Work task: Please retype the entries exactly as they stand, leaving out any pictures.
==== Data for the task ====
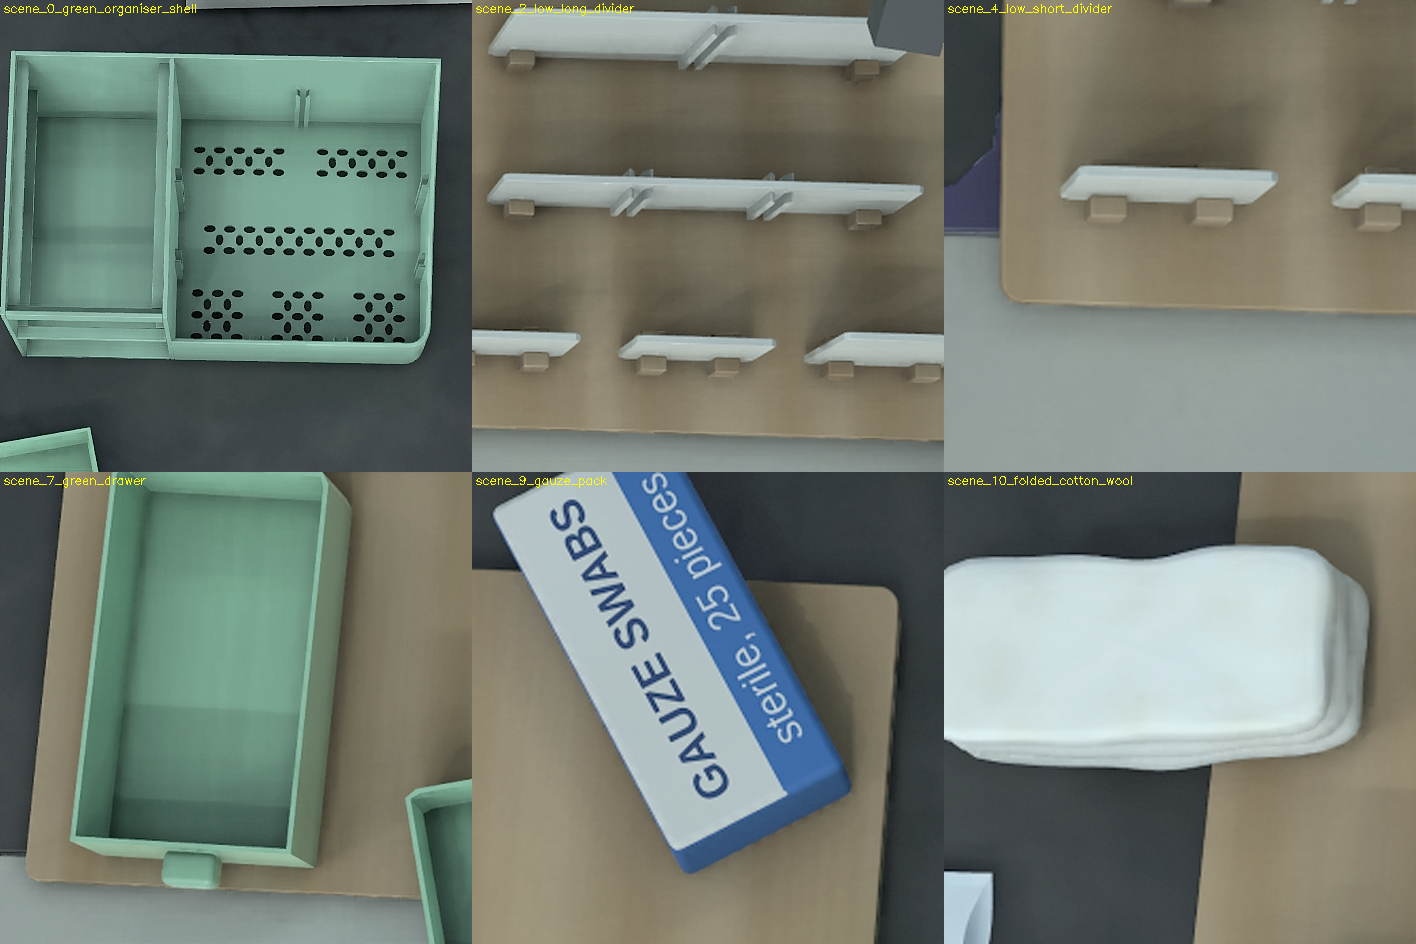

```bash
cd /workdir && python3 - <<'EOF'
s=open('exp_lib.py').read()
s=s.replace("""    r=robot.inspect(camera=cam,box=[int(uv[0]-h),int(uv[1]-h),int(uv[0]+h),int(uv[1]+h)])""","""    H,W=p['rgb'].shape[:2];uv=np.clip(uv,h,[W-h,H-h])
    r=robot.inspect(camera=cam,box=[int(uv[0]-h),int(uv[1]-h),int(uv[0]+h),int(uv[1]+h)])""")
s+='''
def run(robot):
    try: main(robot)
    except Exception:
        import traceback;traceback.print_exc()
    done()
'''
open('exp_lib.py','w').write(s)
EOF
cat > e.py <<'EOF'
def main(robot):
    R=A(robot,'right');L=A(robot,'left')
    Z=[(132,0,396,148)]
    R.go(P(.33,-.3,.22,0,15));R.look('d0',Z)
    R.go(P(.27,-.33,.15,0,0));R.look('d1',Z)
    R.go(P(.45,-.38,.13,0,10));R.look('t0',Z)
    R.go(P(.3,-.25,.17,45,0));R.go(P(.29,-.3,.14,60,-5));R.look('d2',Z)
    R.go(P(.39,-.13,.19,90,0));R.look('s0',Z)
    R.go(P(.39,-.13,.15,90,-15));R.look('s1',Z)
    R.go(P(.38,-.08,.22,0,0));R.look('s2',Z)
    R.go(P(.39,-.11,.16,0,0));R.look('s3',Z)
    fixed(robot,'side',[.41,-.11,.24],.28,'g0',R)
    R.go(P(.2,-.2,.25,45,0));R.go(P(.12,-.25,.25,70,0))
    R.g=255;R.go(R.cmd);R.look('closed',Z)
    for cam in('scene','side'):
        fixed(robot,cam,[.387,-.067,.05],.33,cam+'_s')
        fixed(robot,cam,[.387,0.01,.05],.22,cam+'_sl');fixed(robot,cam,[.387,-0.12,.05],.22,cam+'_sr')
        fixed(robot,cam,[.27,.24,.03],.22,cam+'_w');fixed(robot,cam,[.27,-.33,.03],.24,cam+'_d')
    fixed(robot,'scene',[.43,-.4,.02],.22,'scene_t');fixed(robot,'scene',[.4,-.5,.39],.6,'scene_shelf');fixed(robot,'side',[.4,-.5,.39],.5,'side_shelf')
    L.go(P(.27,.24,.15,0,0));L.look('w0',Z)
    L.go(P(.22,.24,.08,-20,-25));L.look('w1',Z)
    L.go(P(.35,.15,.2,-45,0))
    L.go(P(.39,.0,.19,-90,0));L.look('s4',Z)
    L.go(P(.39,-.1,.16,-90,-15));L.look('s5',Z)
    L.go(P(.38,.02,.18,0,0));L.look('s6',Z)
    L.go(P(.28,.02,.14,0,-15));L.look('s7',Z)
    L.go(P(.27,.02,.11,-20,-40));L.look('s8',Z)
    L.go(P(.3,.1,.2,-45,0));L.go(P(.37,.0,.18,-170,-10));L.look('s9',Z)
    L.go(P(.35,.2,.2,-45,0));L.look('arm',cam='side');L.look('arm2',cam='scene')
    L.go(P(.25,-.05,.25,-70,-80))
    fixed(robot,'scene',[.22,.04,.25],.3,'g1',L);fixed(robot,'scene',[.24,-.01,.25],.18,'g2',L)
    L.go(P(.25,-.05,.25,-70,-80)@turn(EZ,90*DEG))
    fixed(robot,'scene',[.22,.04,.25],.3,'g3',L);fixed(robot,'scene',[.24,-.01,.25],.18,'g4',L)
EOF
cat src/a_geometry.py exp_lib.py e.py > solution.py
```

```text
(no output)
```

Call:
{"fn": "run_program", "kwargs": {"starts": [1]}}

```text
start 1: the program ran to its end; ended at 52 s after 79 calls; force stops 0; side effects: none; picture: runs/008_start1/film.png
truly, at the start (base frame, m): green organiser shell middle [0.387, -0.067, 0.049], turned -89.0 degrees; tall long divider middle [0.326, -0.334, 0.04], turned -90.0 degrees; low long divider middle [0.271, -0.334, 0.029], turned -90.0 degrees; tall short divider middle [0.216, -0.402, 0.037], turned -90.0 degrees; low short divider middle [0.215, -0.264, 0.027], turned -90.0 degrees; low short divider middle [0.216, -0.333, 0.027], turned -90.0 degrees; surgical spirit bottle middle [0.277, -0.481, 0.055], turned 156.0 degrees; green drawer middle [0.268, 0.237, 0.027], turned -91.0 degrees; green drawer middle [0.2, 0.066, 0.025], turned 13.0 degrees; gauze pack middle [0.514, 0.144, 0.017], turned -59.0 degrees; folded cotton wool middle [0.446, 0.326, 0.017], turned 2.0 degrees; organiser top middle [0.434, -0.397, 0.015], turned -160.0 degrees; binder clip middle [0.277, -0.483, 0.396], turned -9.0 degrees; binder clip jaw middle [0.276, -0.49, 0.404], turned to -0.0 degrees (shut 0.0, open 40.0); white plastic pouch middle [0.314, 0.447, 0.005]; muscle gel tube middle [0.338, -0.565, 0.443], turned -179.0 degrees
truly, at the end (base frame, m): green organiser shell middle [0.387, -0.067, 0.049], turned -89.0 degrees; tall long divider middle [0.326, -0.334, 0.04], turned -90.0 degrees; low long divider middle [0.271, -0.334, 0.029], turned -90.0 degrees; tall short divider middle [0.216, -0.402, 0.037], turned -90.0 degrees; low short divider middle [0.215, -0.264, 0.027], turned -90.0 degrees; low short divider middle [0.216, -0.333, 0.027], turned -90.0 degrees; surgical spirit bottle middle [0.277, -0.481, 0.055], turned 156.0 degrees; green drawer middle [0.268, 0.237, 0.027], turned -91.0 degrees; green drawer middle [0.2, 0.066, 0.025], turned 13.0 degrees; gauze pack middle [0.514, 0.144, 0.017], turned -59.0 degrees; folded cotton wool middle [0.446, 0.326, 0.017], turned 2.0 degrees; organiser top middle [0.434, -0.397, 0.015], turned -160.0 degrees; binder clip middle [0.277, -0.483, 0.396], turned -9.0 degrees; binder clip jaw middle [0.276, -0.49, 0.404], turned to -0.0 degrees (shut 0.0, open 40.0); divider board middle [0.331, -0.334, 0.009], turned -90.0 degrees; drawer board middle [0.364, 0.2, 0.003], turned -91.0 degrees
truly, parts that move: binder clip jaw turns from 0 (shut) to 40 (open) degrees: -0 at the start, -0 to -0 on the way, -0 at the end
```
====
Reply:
```bash
cd /workdir && python3 - <<'EOF'
s=open('exp_lib.py').read()
s=s.replace("""    r=robot.inspect(camera=cam,box=[int(uv[0]-h),int(uv[1]-h),int(uv[0]+h),int(uv[1]+h)])""","""    H,W=p['rgb'].shape[:2];uv=np.clip(uv,h,[W-h,H-h])
    r=robot.inspect(camera=cam,box=[int(uv[0]-h),int(uv[1]-h),int(uv[0]+h),int(uv[1]+h)])""")
s+='''
def run(robot):
    try: main(robot)
    except Exception:
        import traceback;traceback.print_exc()
    done()
'''
open('exp_lib.py','w').write(s)
EOF
cat > e.py <<'EOF'
def main(robot):
    R=A(robot,'right');L=A(robot,'left')
    Z=[(132,0,396,148)]
    R.go(P(.33,-.3,.22,0,15));R.look('d0',Z)
    R.go(P(.27,-.33,.15,0,0));R.look('d1',Z)
    R.go(P(.45,-.38,.13,0,10));R.look('t0',Z)
    R.go(P(.3,-.25,.17,45,0));R.go(P(.29,-.3,.14,60,-5));R.look('d2',Z)
    R.go(P(.39,-.13,.19,90,0));R.look('s0',Z)
    R.go(P(.39,-.13,.15,90,-15));R.look('s1',Z)
    R.go(P(.38,-.08,.22,0,0));R.look('s2',Z)
    R.go(P(.39,-.11,.16,0,0));R.look('s3',Z)
    fixed(robot,'side',[.41,-.11,.24],.28,'g0',R)
    R.go(P(.2,-.2,.25,45,0));R.go(P(.12,-.25,.25,70,0))
    R.g=255;R.go(R.cmd);R.look('closed',Z)
    for cam in('scene','side'):
        fixed(robot,cam,[.387,-.067,.05],.33,cam+'_s')
        fixed(robot,cam,[.387,0.01,.05],.22,cam+'_sl');fixed(robot,cam,[.387,-0.12,.05],.22,cam+'_sr')
        fixed(robot,cam,[.27,.24,.03],.22,cam+'_w');fixed(robot,cam,[.27,-.33,.03],.24,cam+'_d')
    fixed(robot,'scene',[.43,-.4,.02],.22,'scene_t');fixed(robot,'scene',[.4,-.5,.39],.6,'scene_shelf');fixed(robot,'side',[.4,-.5,.39],.5,'side_shelf')
    L.go(P(.27,.24,.15,0,0));L.look('w0',Z)
    L.go(P(.22,.24,.08,-20,-25));L.look('w1',Z)
    L.go(P(.35,.15,.2,-45,0))
    L.go(P(.39,.0,.19,-90,0));L.look('s4',Z)
    L.go(P(.39,-.1,.16,-90,-15));L.look('s5',Z)
    L.go(P(.38,.02,.18,0,0));L.look('s6',Z)
    L.go(P(.28,.02,.14,0,-15));L.look('s7',Z)
    L.go(P(.27,.02,.11,-20,-40));L.look('s8',Z)
    L.go(P(.3,.1,.2,-45,0));L.go(P(.37,.0,.18,-170,-10));L.look('s9',Z)
    L.go(P(.35,.2,.2,-45,0));L.look('arm',cam='side');L.look('arm2',cam='scene')
    L.go(P(.25,-.05,.25,-70,-80))
    fixed(robot,'scene',[.22,.04,.25],.3,'g1',L);fixed(robot,'scene',[.24,-.01,.25],.18,'g2',L)
    L.go(P(.25,-.05,.25,-70,-80)@turn(EZ,90*DEG))
    fixed(robot,'scene',[.22,.04,.25],.3,'g3',L);fixed(robot,'scene',[.24,-.01,.25],.18,'g4',L)
EOF
cat src/a_geometry.py exp_lib.py e.py > solution.py
```

```text
(no output)
```

Call:
{"fn": "run_program", "kwargs": {"starts": [1]}}

```text
start 1: the program ran to its end; ended at 52 s after 79 calls; force stops 0; side effects: none; picture: runs/008_start1/film.png
truly, at the start (base frame, m): green organiser shell middle [0.387, -0.067, 0.049], turned -89.0 degrees; tall long divider middle [0.326, -0.334, 0.04], turned -90.0 degrees; low long divider middle [0.271, -0.334, 0.029], turned -90.0 degrees; tall short divider middle [0.216, -0.402, 0.037], turned -90.0 degrees; low short divider middle [0.215, -0.264, 0.027], turned -90.0 degrees; low short divider middle [0.216, -0.333, 0.027], turned -90.0 degrees; surgical spirit bottle middle [0.277, -0.481, 0.055], turned 156.0 degrees; green drawer middle [0.268, 0.237, 0.027], turned -91.0 degrees; green drawer middle [0.2, 0.066, 0.025], turned 13.0 degrees; gauze pack middle [0.514, 0.144, 0.017], turned -59.0 degrees; folded cotton wool middle [0.446, 0.326, 0.017], turned 2.0 degrees; organiser top middle [0.434, -0.397, 0.015], turned -160.0 degrees; binder clip middle [0.277, -0.483, 0.396], turned -9.0 degrees; binder clip jaw middle [0.276, -0.49, 0.404], turned to -0.0 degrees (shut 0.0, open 40.0); white plastic pouch middle [0.314, 0.447, 0.005]; muscle gel tube middle [0.338, -0.565, 0.443], turned -179.0 degrees
truly, at the end (base frame, m): green organiser shell middle [0.387, -0.067, 0.049], turned -89.0 degrees; tall long divider middle [0.326, -0.334, 0.04], turned -90.0 degrees; low long divider middle [0.271, -0.334, 0.029], turned -90.0 degrees; tall short divider middle [0.216, -0.402, 0.037], turned -90.0 degrees; low short divider middle [0.215, -0.264, 0.027], turned -90.0 degrees; low short divider middle [0.216, -0.333, 0.027], turned -90.0 degrees; surgical spirit bottle middle [0.277, -0.481, 0.055], turned 156.0 degrees; green drawer middle [0.268, 0.237, 0.027], turned -91.0 degrees; green drawer middle [0.2, 0.066, 0.025], turned 13.0 degrees; gauze pack middle [0.514, 0.144, 0.017], turned -59.0 degrees; folded cotton wool middle [0.446, 0.326, 0.017], turned 2.0 degrees; organiser top middle [0.434, -0.397, 0.015], turned -160.0 degrees; binder clip middle [0.277, -0.483, 0.396], turned -9.0 degrees; binder clip jaw middle [0.276, -0.49, 0.404], turned to -0.0 degrees (shut 0.0, open 40.0); divider board middle [0.331, -0.334, 0.009], turned -90.0 degrees; drawer board middle [0.364, 0.2, 0.003], turned -91.0 degrees
truly, parts that move: binder clip jaw turns from 0 (shut) to 40 (open) degrees: -0 at the start, -0 to -0 on the way, -0 at the end
```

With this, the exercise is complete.